Successfully treating sleep apnea helps prevent the airway muscles from collapsing while you sleep if they relax too much. Sleep apnea, where breathing ceases multiple times during the night, can lead to health-related problems along with sleep deprivation. As the apnea pauses continue throughout your night, you might experience more than 30 sleep apnea episodes during a seven-hour night of sleep. If you have severe sleep apnea, you could experience up to 500 apneas a night.

Signs Indicating You Are Experiencing Sleep Apnea

    – Intermittent snoring with pauses in your breathing
    – Unrelenting daytime fatigue
    – Waking up gasping or choking in your sleep
    – Struggling with mental function during the day
    – Trouble focusing and making decisions
    – Lapses in memory
    – Feeling irritable and easily becoming angry
    – Experiencing high blood pressure
    – Feeling chest pain at night
    – Gaining excess weight
    – Ongoing depression
    – Increasing neck size
    – Experiencing frequent morning headaches
    – Making multiple visits to the bathroom during the night
    – Noticing a diminished libido

How Sleep Apnea Presents Itself

When your jawbones aren’t working correctly with your facial and neck muscles, the tongue and airway can become obstructed, causing you to continually stop breathing as you sleep. When that happens, you may notice the symptoms above.

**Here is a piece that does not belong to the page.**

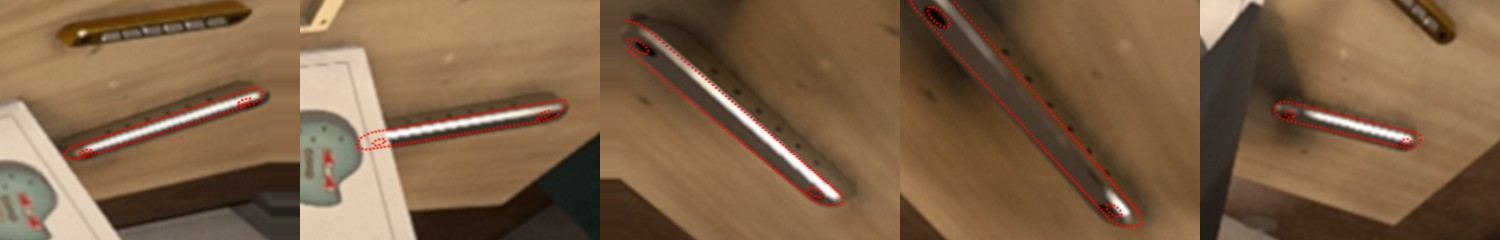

While corrective jaw surgery is typically done on patients who are teens and young adults, it can help those who are older to overcome obstructive sleep apnea.

Solving your sleep apnea symptoms with orthognathic surgery first begins with working with your orthodontist to straighten your teeth using braces. Once this alignment is done, jaw surgery can be performed to reposition the jaws and open up the airway so you can breathe in your sleep without issue.

Orthognathic Surgery to Relieve Sleep Apnea

If you are having orthognathic surgery to correct your sleep apnea, you will be treated under general anesthesia so that incisions can be made in the gums and around your jaws. Then the bones can be cut to be repositioned with splints. Next, the bones will be stabilized using small plates and screws you will never feel even after surgery. The gums will then be closed with stitches. As the inflammation gradually subsides, you will want to consume a liquid diet for up to six weeks while your jaws and mouth fully heal.

Ultimately, fixing your teeth and jaw problems with corrective jaw surgery can not only help you overcome your sleep apnea but also help you chew and swallow more easily, relieve jaw pain and headaches, balance your facial appearance, correct a receding chin or protruding jaw, and help alleviate chronic mouth breathing.